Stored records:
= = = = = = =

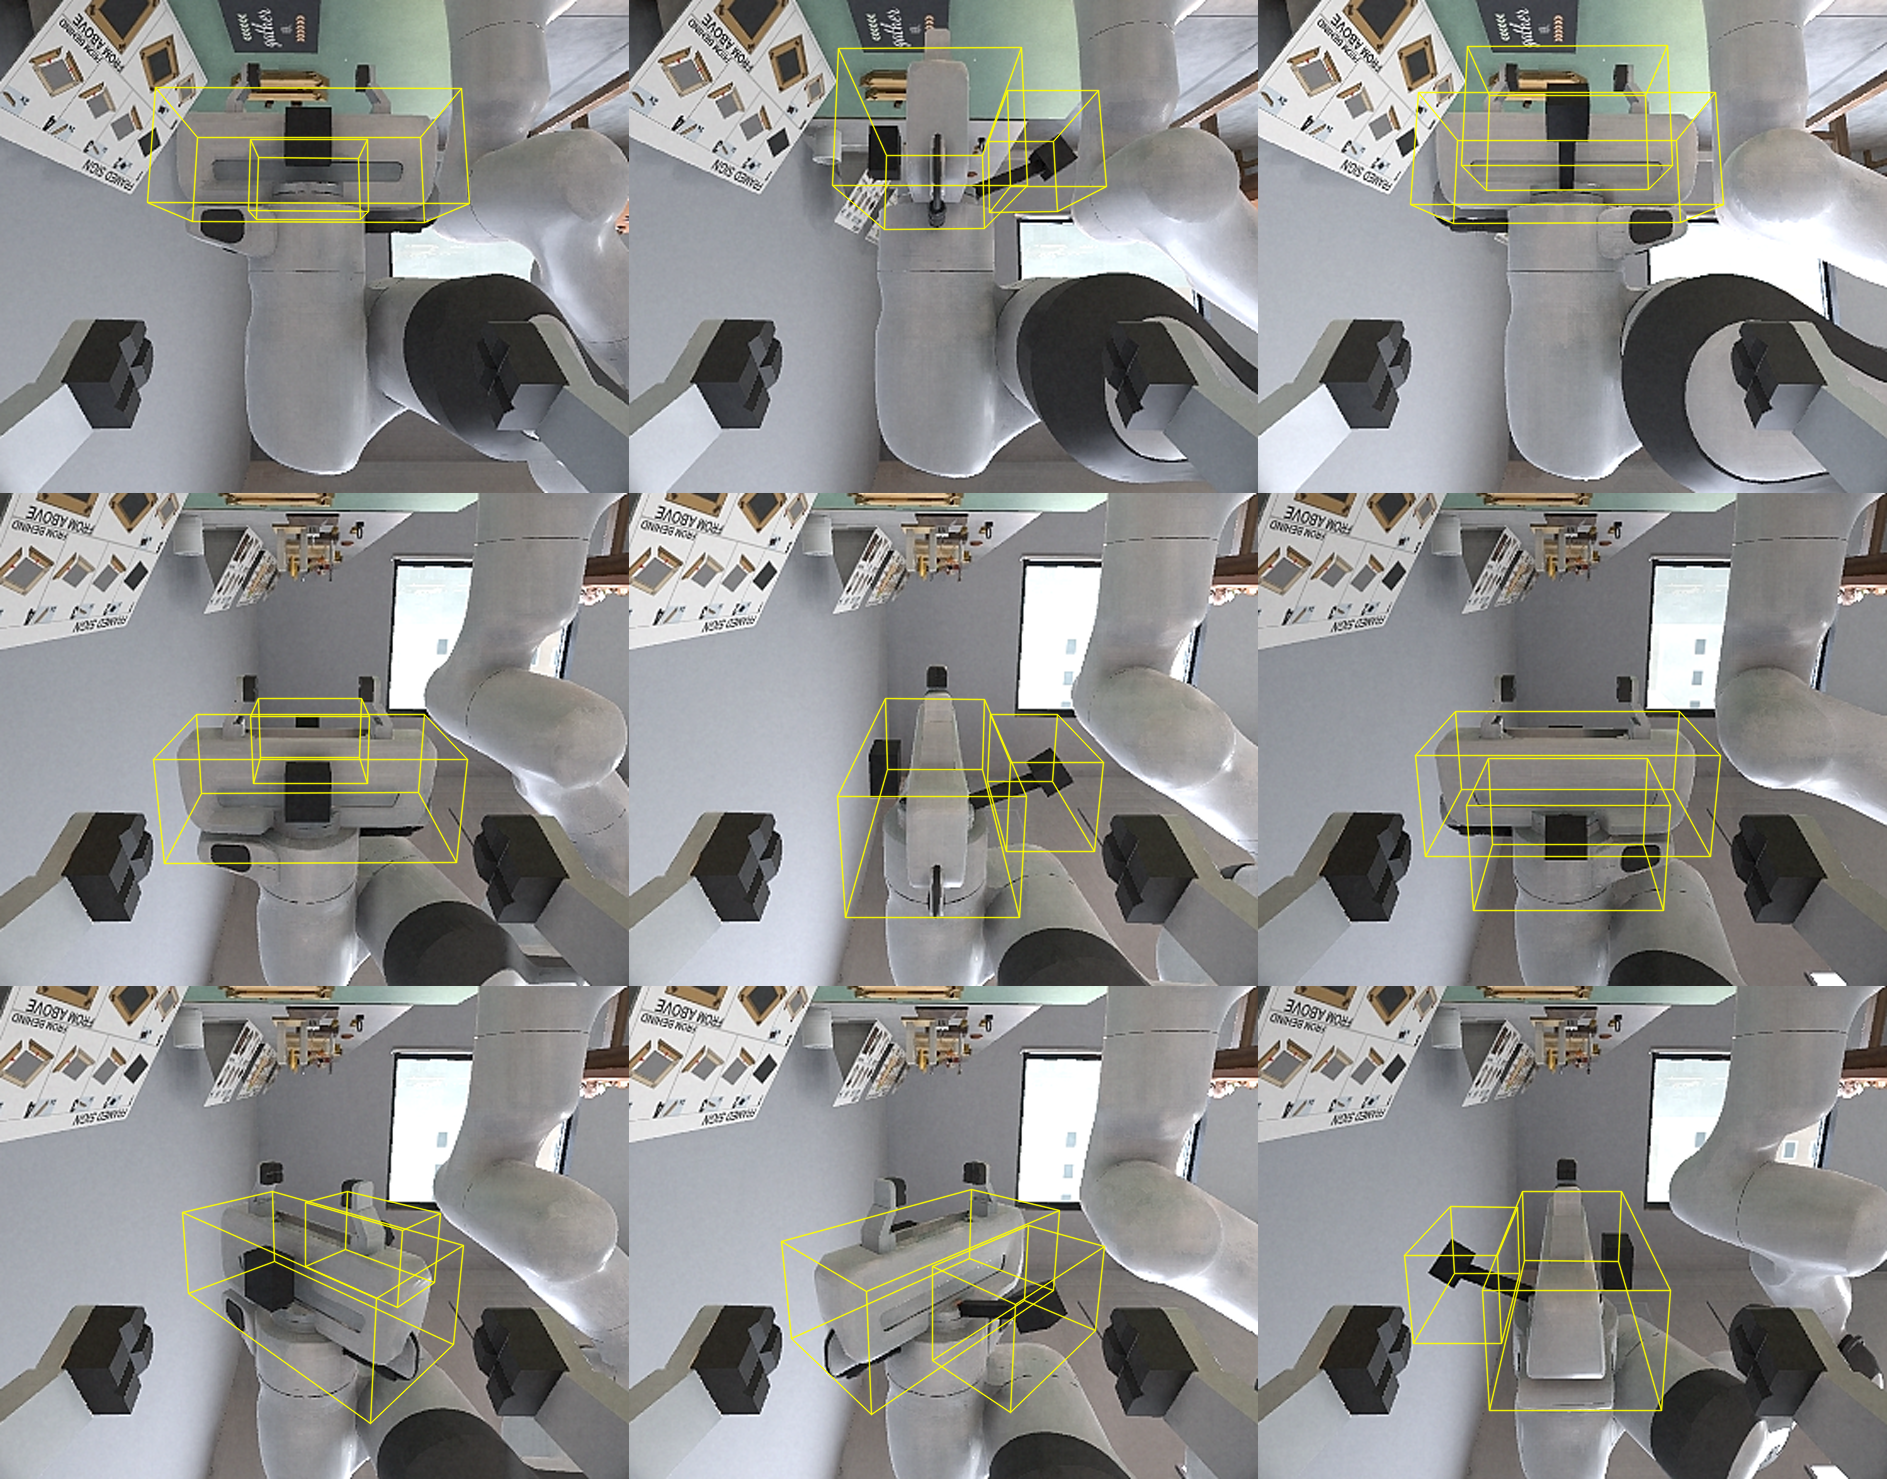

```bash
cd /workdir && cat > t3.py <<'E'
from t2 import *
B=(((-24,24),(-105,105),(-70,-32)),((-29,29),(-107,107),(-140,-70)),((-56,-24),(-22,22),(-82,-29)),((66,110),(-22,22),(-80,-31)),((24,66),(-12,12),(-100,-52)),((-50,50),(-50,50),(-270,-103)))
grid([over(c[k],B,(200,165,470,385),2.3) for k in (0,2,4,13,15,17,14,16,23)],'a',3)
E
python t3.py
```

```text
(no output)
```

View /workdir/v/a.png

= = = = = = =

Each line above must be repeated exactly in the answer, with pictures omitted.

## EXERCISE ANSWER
```bash
cd /workdir && cat > t3.py <<'E'
from t2 import *
B=(((-24,24),(-105,105),(-70,-32)),((-29,29),(-107,107),(-140,-70)),((-56,-24),(-22,22),(-82,-29)),((66,110),(-22,22),(-80,-31)),((24,66),(-12,12),(-100,-52)),((-50,50),(-50,50),(-270,-103)))
grid([over(c[k],B,(200,165,470,385),2.3) for k in (0,2,4,13,15,17,14,16,23)],'a',3)
E
python t3.py
```

```text
(no output)
```

View /workdir/v/a.png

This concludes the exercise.